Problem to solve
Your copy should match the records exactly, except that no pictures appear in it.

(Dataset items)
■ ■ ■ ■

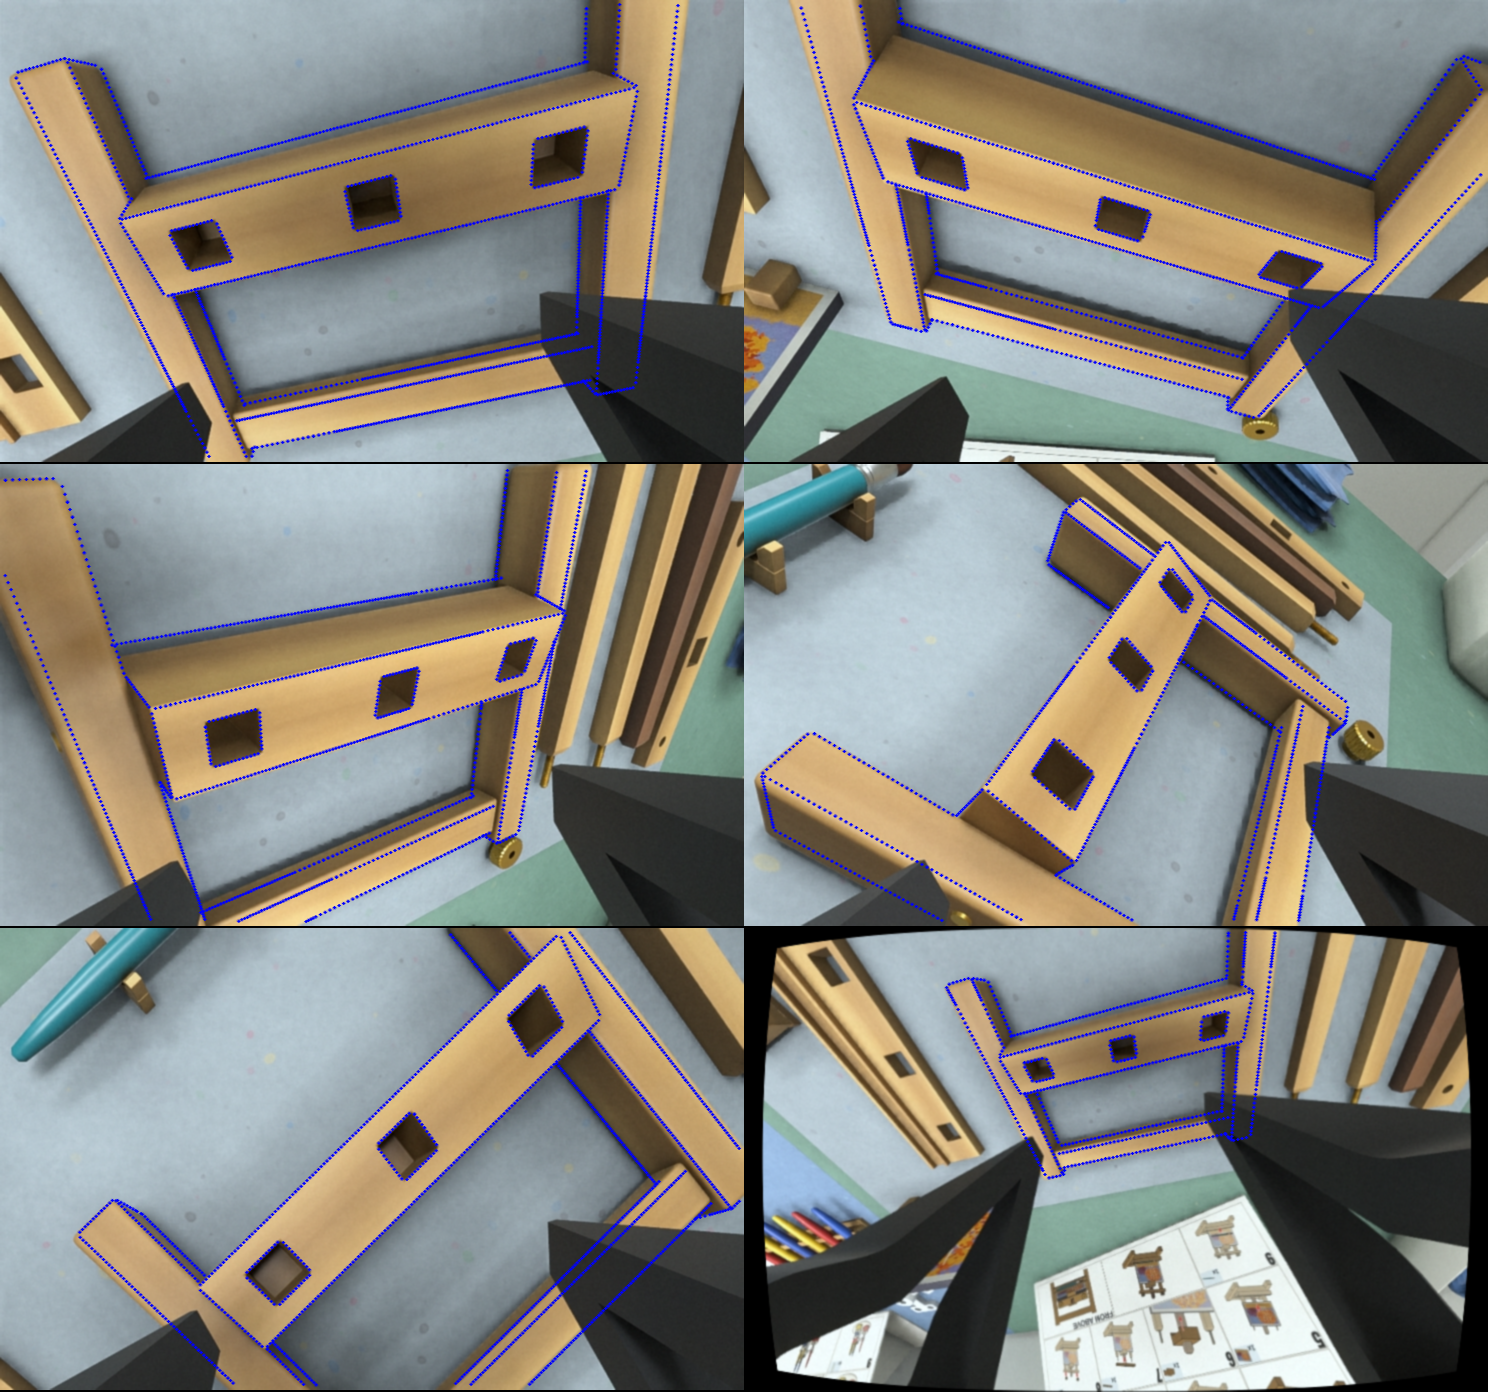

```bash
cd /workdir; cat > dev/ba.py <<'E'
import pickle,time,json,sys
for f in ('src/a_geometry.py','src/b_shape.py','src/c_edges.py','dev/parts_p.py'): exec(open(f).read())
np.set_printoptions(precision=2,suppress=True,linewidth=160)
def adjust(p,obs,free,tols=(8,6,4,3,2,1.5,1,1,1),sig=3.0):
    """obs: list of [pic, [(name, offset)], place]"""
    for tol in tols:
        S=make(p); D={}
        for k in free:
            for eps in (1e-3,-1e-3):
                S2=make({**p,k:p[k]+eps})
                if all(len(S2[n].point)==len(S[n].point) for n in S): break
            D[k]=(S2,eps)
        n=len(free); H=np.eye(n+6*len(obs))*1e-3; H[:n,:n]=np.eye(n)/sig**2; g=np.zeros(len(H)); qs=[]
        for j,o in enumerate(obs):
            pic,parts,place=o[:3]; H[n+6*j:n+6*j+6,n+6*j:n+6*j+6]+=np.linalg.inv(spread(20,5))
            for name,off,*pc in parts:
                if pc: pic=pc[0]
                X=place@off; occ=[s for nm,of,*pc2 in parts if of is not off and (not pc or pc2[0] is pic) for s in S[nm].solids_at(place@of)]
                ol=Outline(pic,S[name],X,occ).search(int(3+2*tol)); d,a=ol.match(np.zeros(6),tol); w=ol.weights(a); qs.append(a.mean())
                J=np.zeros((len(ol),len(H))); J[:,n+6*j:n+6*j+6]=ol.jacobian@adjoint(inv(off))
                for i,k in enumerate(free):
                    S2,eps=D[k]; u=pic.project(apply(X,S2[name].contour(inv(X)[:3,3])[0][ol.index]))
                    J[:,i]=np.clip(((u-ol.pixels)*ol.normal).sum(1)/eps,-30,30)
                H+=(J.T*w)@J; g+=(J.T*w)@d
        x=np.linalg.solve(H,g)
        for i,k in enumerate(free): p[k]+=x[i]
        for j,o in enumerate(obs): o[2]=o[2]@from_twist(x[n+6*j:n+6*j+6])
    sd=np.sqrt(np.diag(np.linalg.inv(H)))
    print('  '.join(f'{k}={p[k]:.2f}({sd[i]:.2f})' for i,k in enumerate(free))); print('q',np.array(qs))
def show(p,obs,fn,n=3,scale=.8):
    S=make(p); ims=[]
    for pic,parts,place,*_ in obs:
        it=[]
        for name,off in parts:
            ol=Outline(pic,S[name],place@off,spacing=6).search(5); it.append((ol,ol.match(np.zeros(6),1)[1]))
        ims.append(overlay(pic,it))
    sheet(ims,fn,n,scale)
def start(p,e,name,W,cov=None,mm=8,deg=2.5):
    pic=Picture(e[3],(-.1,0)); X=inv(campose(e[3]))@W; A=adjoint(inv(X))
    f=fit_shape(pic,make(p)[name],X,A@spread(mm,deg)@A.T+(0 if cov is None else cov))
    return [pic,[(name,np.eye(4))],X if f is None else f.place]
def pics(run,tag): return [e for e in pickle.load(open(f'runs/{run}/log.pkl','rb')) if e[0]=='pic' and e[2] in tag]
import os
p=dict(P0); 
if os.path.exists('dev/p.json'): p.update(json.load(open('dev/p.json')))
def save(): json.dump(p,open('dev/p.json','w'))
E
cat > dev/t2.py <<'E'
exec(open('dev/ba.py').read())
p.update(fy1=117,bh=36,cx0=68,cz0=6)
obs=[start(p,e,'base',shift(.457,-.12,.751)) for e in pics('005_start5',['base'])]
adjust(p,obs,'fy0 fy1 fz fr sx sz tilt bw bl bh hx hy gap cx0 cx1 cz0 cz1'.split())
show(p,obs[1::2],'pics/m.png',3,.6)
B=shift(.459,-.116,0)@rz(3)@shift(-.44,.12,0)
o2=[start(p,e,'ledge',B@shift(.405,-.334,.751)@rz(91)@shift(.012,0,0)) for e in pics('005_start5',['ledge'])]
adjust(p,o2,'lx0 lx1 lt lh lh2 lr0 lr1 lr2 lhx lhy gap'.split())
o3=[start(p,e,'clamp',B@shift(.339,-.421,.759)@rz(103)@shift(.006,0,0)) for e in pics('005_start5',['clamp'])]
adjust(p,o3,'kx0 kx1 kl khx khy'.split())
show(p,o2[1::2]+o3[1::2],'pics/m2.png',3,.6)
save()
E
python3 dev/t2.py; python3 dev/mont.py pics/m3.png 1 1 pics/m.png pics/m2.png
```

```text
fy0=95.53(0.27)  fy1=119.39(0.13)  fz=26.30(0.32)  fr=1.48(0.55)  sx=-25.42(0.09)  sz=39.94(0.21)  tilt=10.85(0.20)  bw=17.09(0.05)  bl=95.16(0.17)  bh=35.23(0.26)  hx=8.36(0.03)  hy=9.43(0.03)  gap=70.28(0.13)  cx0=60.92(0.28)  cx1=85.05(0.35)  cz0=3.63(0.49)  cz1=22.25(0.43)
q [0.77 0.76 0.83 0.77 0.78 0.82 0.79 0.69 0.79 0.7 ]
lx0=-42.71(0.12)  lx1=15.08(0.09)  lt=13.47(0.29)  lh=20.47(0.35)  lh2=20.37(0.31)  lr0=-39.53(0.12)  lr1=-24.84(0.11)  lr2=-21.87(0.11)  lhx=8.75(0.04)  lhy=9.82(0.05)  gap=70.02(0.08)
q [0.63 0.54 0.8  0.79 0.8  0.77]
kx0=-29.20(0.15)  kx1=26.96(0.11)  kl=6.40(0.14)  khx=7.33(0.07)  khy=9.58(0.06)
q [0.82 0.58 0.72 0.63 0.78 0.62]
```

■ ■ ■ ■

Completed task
```bash
cd /workdir; cat > dev/ba.py <<'E'
import pickle,time,json,sys
for f in ('src/a_geometry.py','src/b_shape.py','src/c_edges.py','dev/parts_p.py'): exec(open(f).read())
np.set_printoptions(precision=2,suppress=True,linewidth=160)
def adjust(p,obs,free,tols=(8,6,4,3,2,1.5,1,1,1),sig=3.0):
    """obs: list of [pic, [(name, offset)], place]"""
    for tol in tols:
        S=make(p); D={}
        for k in free:
            for eps in (1e-3,-1e-3):
                S2=make({**p,k:p[k]+eps})
                if all(len(S2[n].point)==len(S[n].point) for n in S): break
            D[k]=(S2,eps)
        n=len(free); H=np.eye(n+6*len(obs))*1e-3; H[:n,:n]=np.eye(n)/sig**2; g=np.zeros(len(H)); qs=[]
        for j,o in enumerate(obs):
            pic,parts,place=o[:3]; H[n+6*j:n+6*j+6,n+6*j:n+6*j+6]+=np.linalg.inv(spread(20,5))
            for name,off,*pc in parts:
                if pc: pic=pc[0]
                X=place@off; occ=[s for nm,of,*pc2 in parts if of is not off and (not pc or pc2[0] is pic) for s in S[nm].solids_at(place@of)]
                ol=Outline(pic,S[name],X,occ).search(int(3+2*tol)); d,a=ol.match(np.zeros(6),tol); w=ol.weights(a); qs.append(a.mean())
                J=np.zeros((len(ol),len(H))); J[:,n+6*j:n+6*j+6]=ol.jacobian@adjoint(inv(off))
                for i,k in enumerate(free):
                    S2,eps=D[k]; u=pic.project(apply(X,S2[name].contour(inv(X)[:3,3])[0][ol.index]))
                    J[:,i]=np.clip(((u-ol.pixels)*ol.normal).sum(1)/eps,-30,30)
                H+=(J.T*w)@J; g+=(J.T*w)@d
        x=np.linalg.solve(H,g)
        for i,k in enumerate(free): p[k]+=x[i]
        for j,o in enumerate(obs): o[2]=o[2]@from_twist(x[n+6*j:n+6*j+6])
    sd=np.sqrt(np.diag(np.linalg.inv(H)))
    print('  '.join(f'{k}={p[k]:.2f}({sd[i]:.2f})' for i,k in enumerate(free))); print('q',np.array(qs))
def show(p,obs,fn,n=3,scale=.8):
    S=make(p); ims=[]
    for pic,parts,place,*_ in obs:
        it=[]
        for name,off in parts:
            ol=Outline(pic,S[name],place@off,spacing=6).search(5); it.append((ol,ol.match(np.zeros(6),1)[1]))
        ims.append(overlay(pic,it))
    sheet(ims,fn,n,scale)
def start(p,e,name,W,cov=None,mm=8,deg=2.5):
    pic=Picture(e[3],(-.1,0)); X=inv(campose(e[3]))@W; A=adjoint(inv(X))
    f=fit_shape(pic,make(p)[name],X,A@spread(mm,deg)@A.T+(0 if cov is None else cov))
    return [pic,[(name,np.eye(4))],X if f is None else f.place]
def pics(run,tag): return [e for e in pickle.load(open(f'runs/{run}/log.pkl','rb')) if e[0]=='pic' and e[2] in tag]
import os
p=dict(P0); 
if os.path.exists('dev/p.json'): p.update(json.load(open('dev/p.json')))
def save(): json.dump(p,open('dev/p.json','w'))
E
cat > dev/t2.py <<'E'
exec(open('dev/ba.py').read())
p.update(fy1=117,bh=36,cx0=68,cz0=6)
obs=[start(p,e,'base',shift(.457,-.12,.751)) for e in pics('005_start5',['base'])]
adjust(p,obs,'fy0 fy1 fz fr sx sz tilt bw bl bh hx hy gap cx0 cx1 cz0 cz1'.split())
show(p,obs[1::2],'pics/m.png',3,.6)
B=shift(.459,-.116,0)@rz(3)@shift(-.44,.12,0)
o2=[start(p,e,'ledge',B@shift(.405,-.334,.751)@rz(91)@shift(.012,0,0)) for e in pics('005_start5',['ledge'])]
adjust(p,o2,'lx0 lx1 lt lh lh2 lr0 lr1 lr2 lhx lhy gap'.split())
o3=[start(p,e,'clamp',B@shift(.339,-.421,.759)@rz(103)@shift(.006,0,0)) for e in pics('005_start5',['clamp'])]
adjust(p,o3,'kx0 kx1 kl khx khy'.split())
show(p,o2[1::2]+o3[1::2],'pics/m2.png',3,.6)
save()
E
python3 dev/t2.py; python3 dev/mont.py pics/m3.png 1 1 pics/m.png pics/m2.png
```

```text
fy0=95.53(0.27)  fy1=119.39(0.13)  fz=26.30(0.32)  fr=1.48(0.55)  sx=-25.42(0.09)  sz=39.94(0.21)  tilt=10.85(0.20)  bw=17.09(0.05)  bl=95.16(0.17)  bh=35.23(0.26)  hx=8.36(0.03)  hy=9.43(0.03)  gap=70.28(0.13)  cx0=60.92(0.28)  cx1=85.05(0.35)  cz0=3.63(0.49)  cz1=22.25(0.43)
q [0.77 0.76 0.83 0.77 0.78 0.82 0.79 0.69 0.79 0.7 ]
lx0=-42.71(0.12)  lx1=15.08(0.09)  lt=13.47(0.29)  lh=20.47(0.35)  lh2=20.37(0.31)  lr0=-39.53(0.12)  lr1=-24.84(0.11)  lr2=-21.87(0.11)  lhx=8.75(0.04)  lhy=9.82(0.05)  gap=70.02(0.08)
q [0.63 0.54 0.8  0.79 0.8  0.77]
kx0=-29.20(0.15)  kx1=26.96(0.11)  kl=6.40(0.14)  khx=7.33(0.07)  khy=9.58(0.06)
q [0.82 0.58 0.72 0.63 0.78 0.62]
```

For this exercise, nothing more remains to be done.